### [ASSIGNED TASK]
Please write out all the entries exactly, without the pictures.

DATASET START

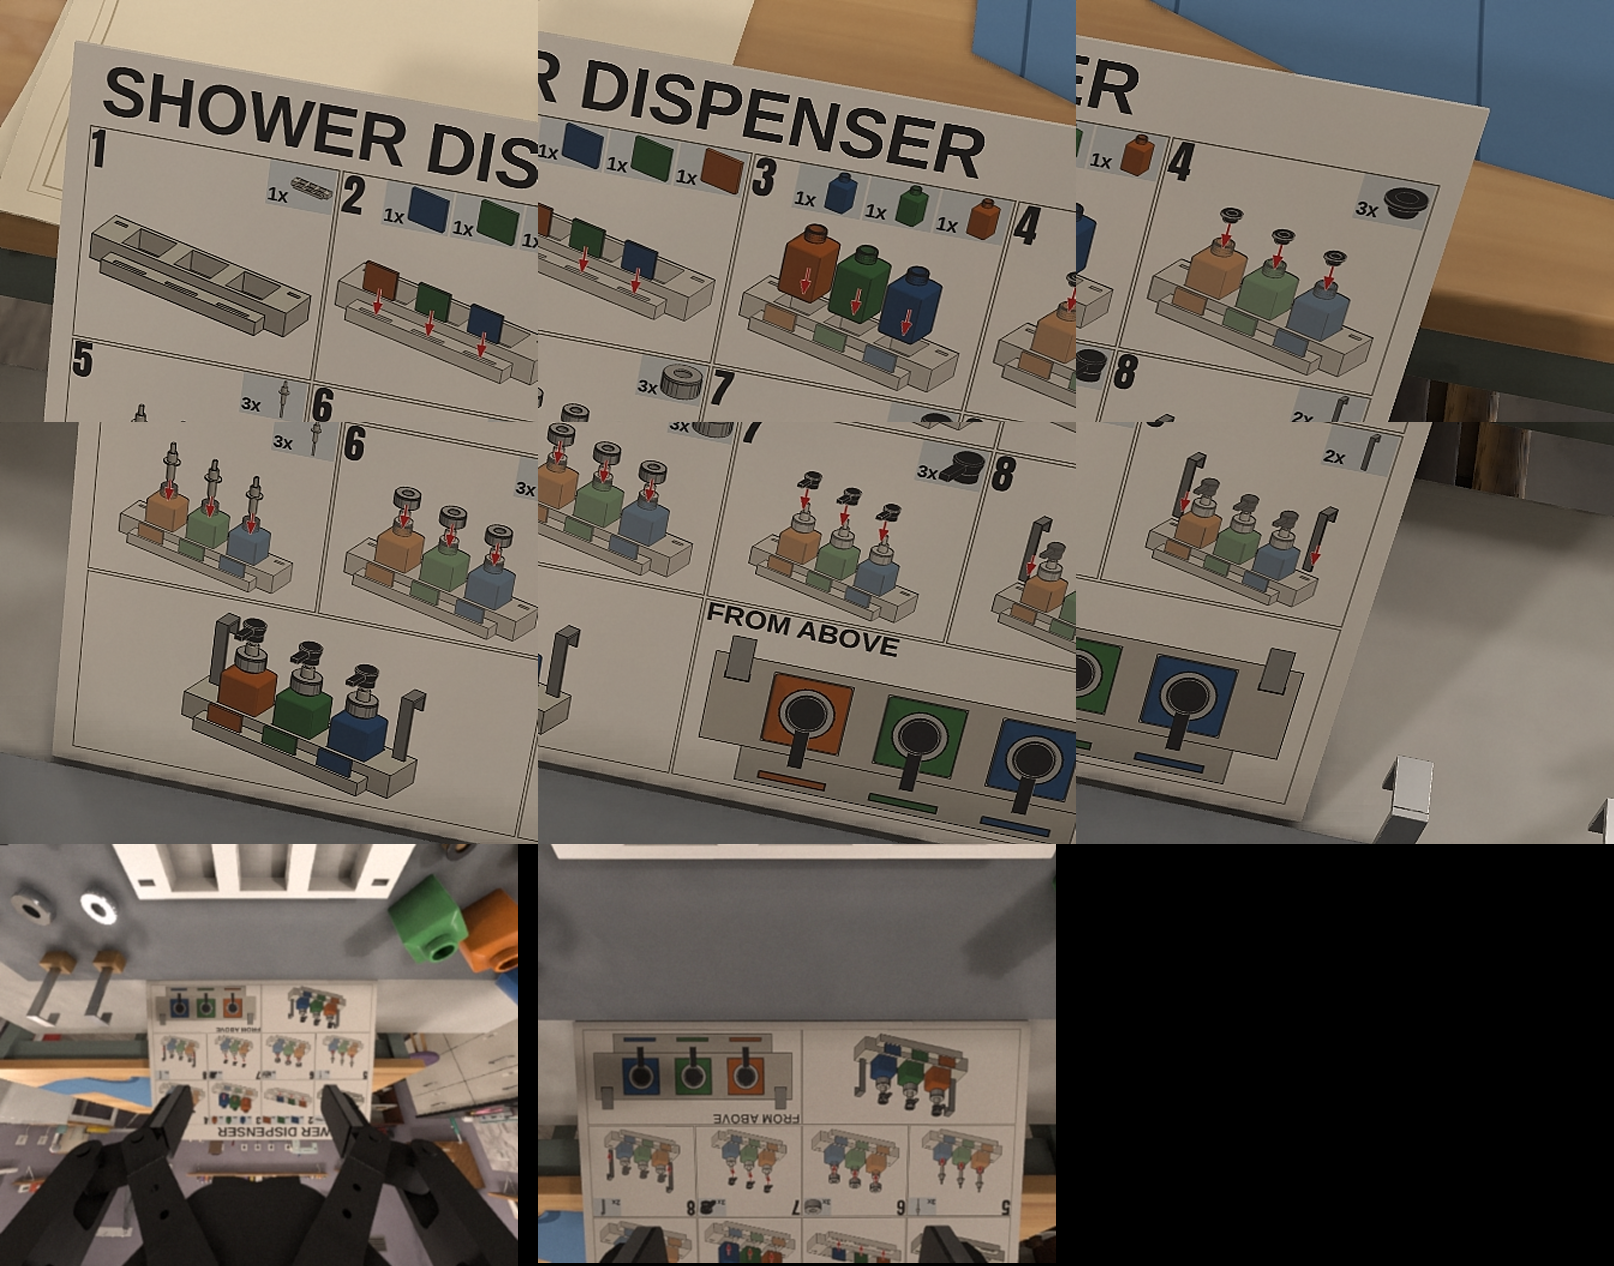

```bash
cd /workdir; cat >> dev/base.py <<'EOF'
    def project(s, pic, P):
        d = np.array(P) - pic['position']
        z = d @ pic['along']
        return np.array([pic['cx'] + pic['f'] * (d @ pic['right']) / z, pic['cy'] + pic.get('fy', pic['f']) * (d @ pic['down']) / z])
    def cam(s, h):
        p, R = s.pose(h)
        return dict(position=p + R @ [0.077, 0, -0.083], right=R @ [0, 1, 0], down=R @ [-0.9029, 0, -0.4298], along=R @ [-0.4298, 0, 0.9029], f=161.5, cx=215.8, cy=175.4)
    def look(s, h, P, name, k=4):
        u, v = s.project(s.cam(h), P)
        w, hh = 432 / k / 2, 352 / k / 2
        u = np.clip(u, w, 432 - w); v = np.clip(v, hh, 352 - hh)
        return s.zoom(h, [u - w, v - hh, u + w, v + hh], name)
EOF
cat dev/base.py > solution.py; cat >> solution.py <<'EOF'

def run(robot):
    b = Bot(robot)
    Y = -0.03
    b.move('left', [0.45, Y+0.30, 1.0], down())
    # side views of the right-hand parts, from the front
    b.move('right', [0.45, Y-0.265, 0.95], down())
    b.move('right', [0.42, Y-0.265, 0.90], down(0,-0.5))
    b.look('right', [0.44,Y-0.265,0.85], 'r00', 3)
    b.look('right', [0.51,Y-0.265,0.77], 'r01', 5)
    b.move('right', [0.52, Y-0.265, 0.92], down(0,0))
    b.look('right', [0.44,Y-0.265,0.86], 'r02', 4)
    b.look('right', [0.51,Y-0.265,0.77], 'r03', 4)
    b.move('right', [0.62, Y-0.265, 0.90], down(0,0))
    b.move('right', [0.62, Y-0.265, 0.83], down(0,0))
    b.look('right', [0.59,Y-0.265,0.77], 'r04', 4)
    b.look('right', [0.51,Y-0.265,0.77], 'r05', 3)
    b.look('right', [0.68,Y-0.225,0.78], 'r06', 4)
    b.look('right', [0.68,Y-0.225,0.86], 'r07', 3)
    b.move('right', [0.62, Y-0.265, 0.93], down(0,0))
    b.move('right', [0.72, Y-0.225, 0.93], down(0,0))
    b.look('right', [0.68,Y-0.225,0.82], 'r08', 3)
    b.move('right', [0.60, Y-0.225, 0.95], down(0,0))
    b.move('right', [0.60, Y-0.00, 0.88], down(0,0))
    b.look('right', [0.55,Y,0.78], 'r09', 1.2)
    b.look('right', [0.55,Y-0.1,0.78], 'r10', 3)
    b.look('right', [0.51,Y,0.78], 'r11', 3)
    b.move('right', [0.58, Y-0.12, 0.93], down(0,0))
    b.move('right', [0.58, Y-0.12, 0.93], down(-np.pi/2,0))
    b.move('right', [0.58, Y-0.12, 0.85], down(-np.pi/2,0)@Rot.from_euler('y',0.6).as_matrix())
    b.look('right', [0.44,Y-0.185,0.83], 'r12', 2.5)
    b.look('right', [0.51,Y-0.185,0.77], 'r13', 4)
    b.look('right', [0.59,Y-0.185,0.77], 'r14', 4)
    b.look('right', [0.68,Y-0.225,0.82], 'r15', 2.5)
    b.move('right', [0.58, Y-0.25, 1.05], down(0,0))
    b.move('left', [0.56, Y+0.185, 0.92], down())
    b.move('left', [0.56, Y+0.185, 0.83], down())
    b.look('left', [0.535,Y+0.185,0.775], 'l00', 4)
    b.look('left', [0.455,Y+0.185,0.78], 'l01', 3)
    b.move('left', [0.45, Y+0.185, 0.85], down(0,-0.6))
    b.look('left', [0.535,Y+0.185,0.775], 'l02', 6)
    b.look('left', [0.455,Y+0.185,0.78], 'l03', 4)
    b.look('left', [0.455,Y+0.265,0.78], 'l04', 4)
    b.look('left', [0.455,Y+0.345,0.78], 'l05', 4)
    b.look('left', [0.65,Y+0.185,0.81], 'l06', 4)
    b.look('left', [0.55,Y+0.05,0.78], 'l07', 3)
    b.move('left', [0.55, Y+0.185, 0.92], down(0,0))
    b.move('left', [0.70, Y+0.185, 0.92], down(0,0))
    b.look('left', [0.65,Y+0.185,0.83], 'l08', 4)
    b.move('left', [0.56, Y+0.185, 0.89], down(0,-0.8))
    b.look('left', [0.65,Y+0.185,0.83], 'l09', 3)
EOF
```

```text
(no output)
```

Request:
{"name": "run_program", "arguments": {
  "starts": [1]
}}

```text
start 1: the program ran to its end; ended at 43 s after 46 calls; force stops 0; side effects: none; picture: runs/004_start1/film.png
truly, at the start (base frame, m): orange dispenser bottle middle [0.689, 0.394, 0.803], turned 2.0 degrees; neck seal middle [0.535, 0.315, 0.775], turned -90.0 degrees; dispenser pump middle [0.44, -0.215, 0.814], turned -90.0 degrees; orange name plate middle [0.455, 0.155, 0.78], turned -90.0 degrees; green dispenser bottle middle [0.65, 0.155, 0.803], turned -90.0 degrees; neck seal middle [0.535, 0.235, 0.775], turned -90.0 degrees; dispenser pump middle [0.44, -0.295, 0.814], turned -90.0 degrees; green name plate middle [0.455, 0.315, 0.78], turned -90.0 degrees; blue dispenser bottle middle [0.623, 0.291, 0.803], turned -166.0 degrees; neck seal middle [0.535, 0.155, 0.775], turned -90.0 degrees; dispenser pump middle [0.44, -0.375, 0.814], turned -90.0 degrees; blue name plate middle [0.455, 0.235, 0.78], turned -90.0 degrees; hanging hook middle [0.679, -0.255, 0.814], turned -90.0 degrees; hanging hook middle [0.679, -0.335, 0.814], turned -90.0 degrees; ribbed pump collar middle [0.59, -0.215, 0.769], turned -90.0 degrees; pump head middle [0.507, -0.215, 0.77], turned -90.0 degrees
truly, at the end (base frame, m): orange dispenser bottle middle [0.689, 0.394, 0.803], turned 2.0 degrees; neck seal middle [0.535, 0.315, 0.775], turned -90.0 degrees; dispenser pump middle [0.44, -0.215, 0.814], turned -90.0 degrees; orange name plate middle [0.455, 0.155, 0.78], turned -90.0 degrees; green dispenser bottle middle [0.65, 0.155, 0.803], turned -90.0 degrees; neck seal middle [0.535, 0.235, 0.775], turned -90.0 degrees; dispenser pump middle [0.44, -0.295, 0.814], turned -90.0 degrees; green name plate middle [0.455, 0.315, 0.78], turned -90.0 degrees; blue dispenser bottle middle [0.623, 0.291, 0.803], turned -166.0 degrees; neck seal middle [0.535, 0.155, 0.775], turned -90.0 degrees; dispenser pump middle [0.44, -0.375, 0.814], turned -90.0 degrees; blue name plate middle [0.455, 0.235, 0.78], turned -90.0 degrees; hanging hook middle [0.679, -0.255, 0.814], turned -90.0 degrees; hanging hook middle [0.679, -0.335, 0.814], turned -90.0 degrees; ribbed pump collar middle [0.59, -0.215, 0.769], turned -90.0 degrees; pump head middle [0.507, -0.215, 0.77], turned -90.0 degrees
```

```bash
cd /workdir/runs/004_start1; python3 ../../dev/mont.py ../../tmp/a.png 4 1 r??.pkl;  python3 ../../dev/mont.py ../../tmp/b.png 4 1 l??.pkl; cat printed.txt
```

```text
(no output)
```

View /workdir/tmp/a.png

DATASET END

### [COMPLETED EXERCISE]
```bash
cd /workdir; cat >> dev/base.py <<'EOF'
    def project(s, pic, P):
        d = np.array(P) - pic['position']
        z = d @ pic['along']
        return np.array([pic['cx'] + pic['f'] * (d @ pic['right']) / z, pic['cy'] + pic.get('fy', pic['f']) * (d @ pic['down']) / z])
    def cam(s, h):
        p, R = s.pose(h)
        return dict(position=p + R @ [0.077, 0, -0.083], right=R @ [0, 1, 0], down=R @ [-0.9029, 0, -0.4298], along=R @ [-0.4298, 0, 0.9029], f=161.5, cx=215.8, cy=175.4)
    def look(s, h, P, name, k=4):
        u, v = s.project(s.cam(h), P)
        w, hh = 432 / k / 2, 352 / k / 2
        u = np.clip(u, w, 432 - w); v = np.clip(v, hh, 352 - hh)
        return s.zoom(h, [u - w, v - hh, u + w, v + hh], name)
EOF
cat dev/base.py > solution.py; cat >> solution.py <<'EOF'

def run(robot):
    b = Bot(robot)
    Y = -0.03
    b.move('left', [0.45, Y+0.30, 1.0], down())
    # side views of the right-hand parts, from the front
    b.move('right', [0.45, Y-0.265, 0.95], down())
    b.move('right', [0.42, Y-0.265, 0.90], down(0,-0.5))
    b.look('right', [0.44,Y-0.265,0.85], 'r00', 3)
    b.look('right', [0.51,Y-0.265,0.77], 'r01', 5)
    b.move('right', [0.52, Y-0.265, 0.92], down(0,0))
    b.look('right', [0.44,Y-0.265,0.86], 'r02', 4)
    b.look('right', [0.51,Y-0.265,0.77], 'r03', 4)
    b.move('right', [0.62, Y-0.265, 0.90], down(0,0))
    b.move('right', [0.62, Y-0.265, 0.83], down(0,0))
    b.look('right', [0.59,Y-0.265,0.77], 'r04', 4)
    b.look('right', [0.51,Y-0.265,0.77], 'r05', 3)
    b.look('right', [0.68,Y-0.225,0.78], 'r06', 4)
    b.look('right', [0.68,Y-0.225,0.86], 'r07', 3)
    b.move('right', [0.62, Y-0.265, 0.93], down(0,0))
    b.move('right', [0.72, Y-0.225, 0.93], down(0,0))
    b.look('right', [0.68,Y-0.225,0.82], 'r08', 3)
    b.move('right', [0.60, Y-0.225, 0.95], down(0,0))
    b.move('right', [0.60, Y-0.00, 0.88], down(0,0))
    b.look('right', [0.55,Y,0.78], 'r09', 1.2)
    b.look('right', [0.55,Y-0.1,0.78], 'r10', 3)
    b.look('right', [0.51,Y,0.78], 'r11', 3)
    b.move('right', [0.58, Y-0.12, 0.93], down(0,0))
    b.move('right', [0.58, Y-0.12, 0.93], down(-np.pi/2,0))
    b.move('right', [0.58, Y-0.12, 0.85], down(-np.pi/2,0)@Rot.from_euler('y',0.6).as_matrix())
    b.look('right', [0.44,Y-0.185,0.83], 'r12', 2.5)
    b.look('right', [0.51,Y-0.185,0.77], 'r13', 4)
    b.look('right', [0.59,Y-0.185,0.77], 'r14', 4)
    b.look('right', [0.68,Y-0.225,0.82], 'r15', 2.5)
    b.move('right', [0.58, Y-0.25, 1.05], down(0,0))
    b.move('left', [0.56, Y+0.185, 0.92], down())
    b.move('left', [0.56, Y+0.185, 0.83], down())
    b.look('left', [0.535,Y+0.185,0.775], 'l00', 4)
    b.look('left', [0.455,Y+0.185,0.78], 'l01', 3)
    b.move('left', [0.45, Y+0.185, 0.85], down(0,-0.6))
    b.look('left', [0.535,Y+0.185,0.775], 'l02', 6)
    b.look('left', [0.455,Y+0.185,0.78], 'l03', 4)
    b.look('left', [0.455,Y+0.265,0.78], 'l04', 4)
    b.look('left', [0.455,Y+0.345,0.78], 'l05', 4)
    b.look('left', [0.65,Y+0.185,0.81], 'l06', 4)
    b.look('left', [0.55,Y+0.05,0.78], 'l07', 3)
    b.move('left', [0.55, Y+0.185, 0.92], down(0,0))
    b.move('left', [0.70, Y+0.185, 0.92], down(0,0))
    b.look('left', [0.65,Y+0.185,0.83], 'l08', 4)
    b.move('left', [0.56, Y+0.185, 0.89], down(0,-0.8))
    b.look('left', [0.65,Y+0.185,0.83], 'l09', 3)
EOF
```

```text
(no output)
```

Request:
{"name": "run_program", "arguments": {
  "starts": [1]
}}

```text
start 1: the program ran to its end; ended at 43 s after 46 calls; force stops 0; side effects: none; picture: runs/004_start1/film.png
truly, at the start (base frame, m): orange dispenser bottle middle [0.689, 0.394, 0.803], turned 2.0 degrees; neck seal middle [0.535, 0.315, 0.775], turned -90.0 degrees; dispenser pump middle [0.44, -0.215, 0.814], turned -90.0 degrees; orange name plate middle [0.455, 0.155, 0.78], turned -90.0 degrees; green dispenser bottle middle [0.65, 0.155, 0.803], turned -90.0 degrees; neck seal middle [0.535, 0.235, 0.775], turned -90.0 degrees; dispenser pump middle [0.44, -0.295, 0.814], turned -90.0 degrees; green name plate middle [0.455, 0.315, 0.78], turned -90.0 degrees; blue dispenser bottle middle [0.623, 0.291, 0.803], turned -166.0 degrees; neck seal middle [0.535, 0.155, 0.775], turned -90.0 degrees; dispenser pump middle [0.44, -0.375, 0.814], turned -90.0 degrees; blue name plate middle [0.455, 0.235, 0.78], turned -90.0 degrees; hanging hook middle [0.679, -0.255, 0.814], turned -90.0 degrees; hanging hook middle [0.679, -0.335, 0.814], turned -90.0 degrees; ribbed pump collar middle [0.59, -0.215, 0.769], turned -90.0 degrees; pump head middle [0.507, -0.215, 0.77], turned -90.0 degrees
truly, at the end (base frame, m): orange dispenser bottle middle [0.689, 0.394, 0.803], turned 2.0 degrees; neck seal middle [0.535, 0.315, 0.775], turned -90.0 degrees; dispenser pump middle [0.44, -0.215, 0.814], turned -90.0 degrees; orange name plate middle [0.455, 0.155, 0.78], turned -90.0 degrees; green dispenser bottle middle [0.65, 0.155, 0.803], turned -90.0 degrees; neck seal middle [0.535, 0.235, 0.775], turned -90.0 degrees; dispenser pump middle [0.44, -0.295, 0.814], turned -90.0 degrees; green name plate middle [0.455, 0.315, 0.78], turned -90.0 degrees; blue dispenser bottle middle [0.623, 0.291, 0.803], turned -166.0 degrees; neck seal middle [0.535, 0.155, 0.775], turned -90.0 degrees; dispenser pump middle [0.44, -0.375, 0.814], turned -90.0 degrees; blue name plate middle [0.455, 0.235, 0.78], turned -90.0 degrees; hanging hook middle [0.679, -0.255, 0.814], turned -90.0 degrees; hanging hook middle [0.679, -0.335, 0.814], turned -90.0 degrees; ribbed pump collar middle [0.59, -0.215, 0.769], turned -90.0 degrees; pump head middle [0.507, -0.215, 0.77], turned -90.0 degrees
```

```bash
cd /workdir/runs/004_start1; python3 ../../dev/mont.py ../../tmp/a.png 4 1 r??.pkl;  python3 ../../dev/mont.py ../../tmp/b.png 4 1 l??.pkl; cat printed.txt
```

```text
(no output)
```

View /workdir/tmp/a.png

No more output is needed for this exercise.